Along with the usual high-vis, boots and gloves, teams are being provided with hand sanitisers to ensure that they can minimise the risks they are exposed to. There are rumours of the additional measures such as face masks being brought in for key workers, but the evidence suggests they are ineffective for waste collection staff and that they may encourage face touching – something which should be avoided at this time. The recently released WISH guidance is easy to adopt and is the best current guidance in the sector. However, a key concern is how to get essential PPE to the right places. It may be that the government should control this supply more as pricing is up to 10 times the normal cost for essential items.
There is a renewed respect for business continuity plans at this time, and revisions to these are being made now they have been thoroughly tested. Beyond this, there are many whose thoughts are already stretching to the future issues that we may face, including potential increases in fly tipping while HWRCs are closed, and how safely we can reopen and reinstate services both effectively and efficiently.
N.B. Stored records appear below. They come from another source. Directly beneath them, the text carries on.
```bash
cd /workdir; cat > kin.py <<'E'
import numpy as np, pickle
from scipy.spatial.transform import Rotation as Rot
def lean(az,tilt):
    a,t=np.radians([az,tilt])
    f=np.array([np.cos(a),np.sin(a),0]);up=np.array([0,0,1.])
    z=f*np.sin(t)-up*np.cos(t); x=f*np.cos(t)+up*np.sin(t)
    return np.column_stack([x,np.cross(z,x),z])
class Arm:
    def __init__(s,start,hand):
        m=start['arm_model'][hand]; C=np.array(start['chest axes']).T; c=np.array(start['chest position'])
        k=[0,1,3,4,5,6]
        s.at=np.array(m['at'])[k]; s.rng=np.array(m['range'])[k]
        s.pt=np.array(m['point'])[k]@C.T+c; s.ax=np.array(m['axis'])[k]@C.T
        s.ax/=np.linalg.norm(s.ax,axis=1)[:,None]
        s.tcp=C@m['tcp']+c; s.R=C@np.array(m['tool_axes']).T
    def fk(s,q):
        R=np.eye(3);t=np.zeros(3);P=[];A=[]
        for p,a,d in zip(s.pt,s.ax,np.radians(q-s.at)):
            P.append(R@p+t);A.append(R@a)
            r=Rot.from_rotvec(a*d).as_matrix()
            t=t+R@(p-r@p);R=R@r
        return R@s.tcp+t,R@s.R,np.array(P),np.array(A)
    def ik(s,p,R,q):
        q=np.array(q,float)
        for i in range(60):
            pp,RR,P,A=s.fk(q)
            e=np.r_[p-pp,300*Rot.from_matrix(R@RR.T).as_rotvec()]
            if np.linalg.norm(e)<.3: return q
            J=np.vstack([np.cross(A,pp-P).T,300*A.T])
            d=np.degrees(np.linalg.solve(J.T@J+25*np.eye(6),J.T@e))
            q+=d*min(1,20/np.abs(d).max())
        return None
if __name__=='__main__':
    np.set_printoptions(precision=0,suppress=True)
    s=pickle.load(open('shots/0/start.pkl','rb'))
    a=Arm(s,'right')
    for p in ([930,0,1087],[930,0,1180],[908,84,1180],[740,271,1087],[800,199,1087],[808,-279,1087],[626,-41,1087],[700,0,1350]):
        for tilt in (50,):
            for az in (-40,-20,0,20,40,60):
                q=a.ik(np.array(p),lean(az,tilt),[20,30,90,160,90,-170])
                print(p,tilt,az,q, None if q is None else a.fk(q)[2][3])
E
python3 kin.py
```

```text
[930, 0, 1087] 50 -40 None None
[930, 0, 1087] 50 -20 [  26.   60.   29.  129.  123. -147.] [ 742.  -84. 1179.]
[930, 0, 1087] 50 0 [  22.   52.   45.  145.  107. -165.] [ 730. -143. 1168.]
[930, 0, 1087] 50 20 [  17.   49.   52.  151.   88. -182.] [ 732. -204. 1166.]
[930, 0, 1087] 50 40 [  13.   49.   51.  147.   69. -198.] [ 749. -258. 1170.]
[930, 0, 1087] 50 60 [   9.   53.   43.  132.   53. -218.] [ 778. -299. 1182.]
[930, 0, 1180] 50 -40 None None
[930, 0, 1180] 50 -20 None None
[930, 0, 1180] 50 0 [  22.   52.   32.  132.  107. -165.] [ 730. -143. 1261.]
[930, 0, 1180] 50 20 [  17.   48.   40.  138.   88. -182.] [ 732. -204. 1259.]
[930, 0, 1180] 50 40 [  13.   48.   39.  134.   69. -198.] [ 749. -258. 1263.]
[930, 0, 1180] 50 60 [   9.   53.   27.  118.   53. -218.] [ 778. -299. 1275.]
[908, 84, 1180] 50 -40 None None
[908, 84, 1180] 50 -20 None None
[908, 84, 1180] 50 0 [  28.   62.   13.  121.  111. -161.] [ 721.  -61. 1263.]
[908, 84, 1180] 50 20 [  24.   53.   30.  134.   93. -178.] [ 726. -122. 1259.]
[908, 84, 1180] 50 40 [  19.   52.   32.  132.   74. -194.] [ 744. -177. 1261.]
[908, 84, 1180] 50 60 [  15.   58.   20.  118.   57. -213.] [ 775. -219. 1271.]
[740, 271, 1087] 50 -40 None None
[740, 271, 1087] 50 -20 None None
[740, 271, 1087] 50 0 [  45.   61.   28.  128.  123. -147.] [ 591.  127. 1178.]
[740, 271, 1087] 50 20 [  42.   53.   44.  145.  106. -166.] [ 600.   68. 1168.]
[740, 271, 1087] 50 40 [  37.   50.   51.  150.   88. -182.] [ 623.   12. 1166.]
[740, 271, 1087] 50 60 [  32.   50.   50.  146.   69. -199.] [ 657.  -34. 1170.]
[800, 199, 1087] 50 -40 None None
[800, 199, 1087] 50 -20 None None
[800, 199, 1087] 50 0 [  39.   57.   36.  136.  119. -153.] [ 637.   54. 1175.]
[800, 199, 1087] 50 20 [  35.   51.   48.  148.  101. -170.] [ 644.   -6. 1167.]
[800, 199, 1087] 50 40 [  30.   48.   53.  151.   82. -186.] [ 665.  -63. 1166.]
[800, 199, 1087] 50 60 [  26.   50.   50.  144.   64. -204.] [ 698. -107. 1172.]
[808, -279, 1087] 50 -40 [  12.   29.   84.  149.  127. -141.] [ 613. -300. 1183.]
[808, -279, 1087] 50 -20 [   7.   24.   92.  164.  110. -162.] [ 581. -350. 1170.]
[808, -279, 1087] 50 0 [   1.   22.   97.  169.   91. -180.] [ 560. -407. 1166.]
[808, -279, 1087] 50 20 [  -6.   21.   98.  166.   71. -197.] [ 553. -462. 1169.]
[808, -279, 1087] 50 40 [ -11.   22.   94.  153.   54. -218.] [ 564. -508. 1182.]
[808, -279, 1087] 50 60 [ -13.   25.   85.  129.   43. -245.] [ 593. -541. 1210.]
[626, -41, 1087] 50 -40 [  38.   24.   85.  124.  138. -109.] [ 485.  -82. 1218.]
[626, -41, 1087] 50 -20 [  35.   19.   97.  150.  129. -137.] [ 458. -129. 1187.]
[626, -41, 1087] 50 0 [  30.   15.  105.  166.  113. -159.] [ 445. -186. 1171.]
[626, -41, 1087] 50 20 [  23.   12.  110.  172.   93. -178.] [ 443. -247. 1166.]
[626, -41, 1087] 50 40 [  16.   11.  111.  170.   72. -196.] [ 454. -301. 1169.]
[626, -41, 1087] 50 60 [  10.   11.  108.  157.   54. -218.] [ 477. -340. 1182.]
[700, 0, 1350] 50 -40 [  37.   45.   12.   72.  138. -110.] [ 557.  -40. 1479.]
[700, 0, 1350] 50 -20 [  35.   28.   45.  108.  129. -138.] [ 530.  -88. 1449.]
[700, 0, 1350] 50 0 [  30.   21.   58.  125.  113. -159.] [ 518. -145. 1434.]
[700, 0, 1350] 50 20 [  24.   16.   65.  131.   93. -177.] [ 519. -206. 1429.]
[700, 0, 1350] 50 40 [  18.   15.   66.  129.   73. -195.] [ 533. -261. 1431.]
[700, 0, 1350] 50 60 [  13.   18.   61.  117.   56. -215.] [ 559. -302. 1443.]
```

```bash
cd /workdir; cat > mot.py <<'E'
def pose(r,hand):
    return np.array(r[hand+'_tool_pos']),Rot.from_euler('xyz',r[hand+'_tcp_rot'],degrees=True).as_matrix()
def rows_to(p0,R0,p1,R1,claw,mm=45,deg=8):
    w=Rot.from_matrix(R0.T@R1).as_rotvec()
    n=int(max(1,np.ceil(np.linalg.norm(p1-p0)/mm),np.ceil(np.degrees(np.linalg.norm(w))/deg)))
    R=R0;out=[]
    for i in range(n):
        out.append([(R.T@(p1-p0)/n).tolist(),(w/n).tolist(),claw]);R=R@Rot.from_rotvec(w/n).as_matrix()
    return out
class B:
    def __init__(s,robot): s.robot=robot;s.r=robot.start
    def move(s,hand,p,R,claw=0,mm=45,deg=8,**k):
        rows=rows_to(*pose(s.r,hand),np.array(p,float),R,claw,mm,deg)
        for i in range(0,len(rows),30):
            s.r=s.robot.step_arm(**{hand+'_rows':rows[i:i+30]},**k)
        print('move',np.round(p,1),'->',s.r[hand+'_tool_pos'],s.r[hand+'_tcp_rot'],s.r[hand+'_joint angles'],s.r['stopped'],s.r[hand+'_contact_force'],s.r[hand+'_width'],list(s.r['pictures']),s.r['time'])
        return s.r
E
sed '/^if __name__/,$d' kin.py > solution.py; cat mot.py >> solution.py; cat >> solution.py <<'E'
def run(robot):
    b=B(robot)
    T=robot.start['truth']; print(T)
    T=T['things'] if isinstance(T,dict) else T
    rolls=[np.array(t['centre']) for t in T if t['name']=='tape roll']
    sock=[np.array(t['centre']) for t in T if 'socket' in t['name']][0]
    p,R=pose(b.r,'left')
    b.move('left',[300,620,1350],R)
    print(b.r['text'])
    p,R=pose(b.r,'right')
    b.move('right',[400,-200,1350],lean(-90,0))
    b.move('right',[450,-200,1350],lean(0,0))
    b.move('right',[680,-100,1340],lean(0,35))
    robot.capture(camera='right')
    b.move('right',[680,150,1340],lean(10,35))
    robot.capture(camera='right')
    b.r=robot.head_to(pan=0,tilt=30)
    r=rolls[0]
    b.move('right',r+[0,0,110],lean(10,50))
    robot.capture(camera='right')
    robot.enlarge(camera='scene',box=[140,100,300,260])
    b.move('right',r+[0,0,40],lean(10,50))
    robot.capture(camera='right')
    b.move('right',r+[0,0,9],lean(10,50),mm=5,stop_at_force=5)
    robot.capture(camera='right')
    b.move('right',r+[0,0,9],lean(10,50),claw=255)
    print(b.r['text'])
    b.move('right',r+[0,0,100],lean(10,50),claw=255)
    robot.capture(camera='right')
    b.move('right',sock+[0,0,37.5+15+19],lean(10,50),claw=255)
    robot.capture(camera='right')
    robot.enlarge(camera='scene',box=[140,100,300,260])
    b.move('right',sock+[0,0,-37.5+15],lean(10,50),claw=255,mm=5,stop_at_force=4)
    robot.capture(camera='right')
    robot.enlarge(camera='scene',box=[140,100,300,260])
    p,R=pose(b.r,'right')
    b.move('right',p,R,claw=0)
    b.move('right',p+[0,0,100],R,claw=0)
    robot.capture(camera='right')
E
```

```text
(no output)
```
With this in mind, perhaps some sites could become single material stream for a period of time or develop new operating procedures to ensure social distancing. Realistically, we need to pause at this point. We now look to the ESA, CIWM, WISH and DEFRA for more clarity over storage of waste for 72-hours at home, supplying PPE to front line teams, guidance on service prioritisation, and for new protocols when considering how HWRCs might operate once the government relents on travel restrictions.
We all wait with interest, and we will all continue to depend on the government to help share best practice, industry concerns, and sector updates.
* All references taken from responses to SUEZ recycling and recovery survey of local authority customers as of 04 April 2020.